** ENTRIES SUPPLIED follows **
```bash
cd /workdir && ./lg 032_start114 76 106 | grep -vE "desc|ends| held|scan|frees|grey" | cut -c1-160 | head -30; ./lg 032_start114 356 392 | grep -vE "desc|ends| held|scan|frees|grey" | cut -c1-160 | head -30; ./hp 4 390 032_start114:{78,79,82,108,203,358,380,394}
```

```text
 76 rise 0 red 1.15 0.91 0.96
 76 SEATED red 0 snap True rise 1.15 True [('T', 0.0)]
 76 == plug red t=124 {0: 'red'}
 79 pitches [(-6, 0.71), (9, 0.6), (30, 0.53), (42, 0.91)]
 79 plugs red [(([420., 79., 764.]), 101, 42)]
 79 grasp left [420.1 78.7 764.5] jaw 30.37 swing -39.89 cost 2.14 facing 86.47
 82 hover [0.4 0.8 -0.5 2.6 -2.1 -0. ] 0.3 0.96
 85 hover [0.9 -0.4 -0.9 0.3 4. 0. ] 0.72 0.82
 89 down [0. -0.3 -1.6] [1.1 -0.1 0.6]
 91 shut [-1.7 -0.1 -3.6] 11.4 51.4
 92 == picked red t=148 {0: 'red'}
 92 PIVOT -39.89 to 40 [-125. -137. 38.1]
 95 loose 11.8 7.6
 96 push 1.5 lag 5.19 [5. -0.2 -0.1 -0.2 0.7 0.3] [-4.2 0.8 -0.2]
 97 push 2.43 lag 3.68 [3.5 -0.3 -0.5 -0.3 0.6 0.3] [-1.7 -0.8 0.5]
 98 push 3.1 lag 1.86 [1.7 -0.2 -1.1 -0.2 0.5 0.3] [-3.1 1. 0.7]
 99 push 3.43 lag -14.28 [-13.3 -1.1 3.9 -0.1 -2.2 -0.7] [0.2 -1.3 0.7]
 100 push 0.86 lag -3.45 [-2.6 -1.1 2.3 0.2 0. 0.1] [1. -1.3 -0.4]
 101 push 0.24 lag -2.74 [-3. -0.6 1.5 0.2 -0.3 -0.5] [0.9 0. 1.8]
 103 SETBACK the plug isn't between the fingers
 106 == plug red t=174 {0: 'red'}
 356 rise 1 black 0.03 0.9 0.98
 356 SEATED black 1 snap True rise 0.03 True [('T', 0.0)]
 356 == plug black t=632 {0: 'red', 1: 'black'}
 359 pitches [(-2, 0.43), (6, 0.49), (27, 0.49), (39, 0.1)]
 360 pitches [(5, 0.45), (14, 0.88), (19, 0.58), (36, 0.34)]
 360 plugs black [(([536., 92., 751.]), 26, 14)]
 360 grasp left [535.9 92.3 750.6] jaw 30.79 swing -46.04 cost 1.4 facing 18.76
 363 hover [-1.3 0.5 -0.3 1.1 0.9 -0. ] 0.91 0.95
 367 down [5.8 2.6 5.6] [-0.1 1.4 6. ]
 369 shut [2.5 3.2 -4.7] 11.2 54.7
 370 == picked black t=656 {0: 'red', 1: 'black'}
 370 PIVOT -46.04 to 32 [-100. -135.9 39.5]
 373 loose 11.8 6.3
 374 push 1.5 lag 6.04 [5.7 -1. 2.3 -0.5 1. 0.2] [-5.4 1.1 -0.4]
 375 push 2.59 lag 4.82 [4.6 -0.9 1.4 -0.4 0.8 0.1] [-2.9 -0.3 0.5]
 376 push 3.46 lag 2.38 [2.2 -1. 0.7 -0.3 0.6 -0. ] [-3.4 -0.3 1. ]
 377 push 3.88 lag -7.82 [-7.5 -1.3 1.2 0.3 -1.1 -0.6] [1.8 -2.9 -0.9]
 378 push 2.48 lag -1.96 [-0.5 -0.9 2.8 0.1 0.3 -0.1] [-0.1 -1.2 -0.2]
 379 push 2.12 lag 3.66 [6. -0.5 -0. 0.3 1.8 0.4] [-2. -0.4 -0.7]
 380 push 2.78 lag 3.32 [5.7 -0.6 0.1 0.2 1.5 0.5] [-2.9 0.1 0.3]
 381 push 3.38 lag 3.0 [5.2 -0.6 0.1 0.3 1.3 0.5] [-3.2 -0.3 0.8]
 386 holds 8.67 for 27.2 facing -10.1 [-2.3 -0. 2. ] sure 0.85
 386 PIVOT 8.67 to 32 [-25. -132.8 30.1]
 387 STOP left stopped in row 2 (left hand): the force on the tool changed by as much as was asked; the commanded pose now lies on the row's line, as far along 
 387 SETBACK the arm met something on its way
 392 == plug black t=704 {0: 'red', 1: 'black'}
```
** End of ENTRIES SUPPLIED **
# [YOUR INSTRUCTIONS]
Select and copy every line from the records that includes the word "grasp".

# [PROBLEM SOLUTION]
 79 grasp left [420.1 78.7 764.5] jaw 30.37 swing -39.89 cost 2.14 facing 86.47
 360 grasp left [535.9 92.3 750.6] jaw 30.79 swing -46.04 cost 1.4 facing 18.76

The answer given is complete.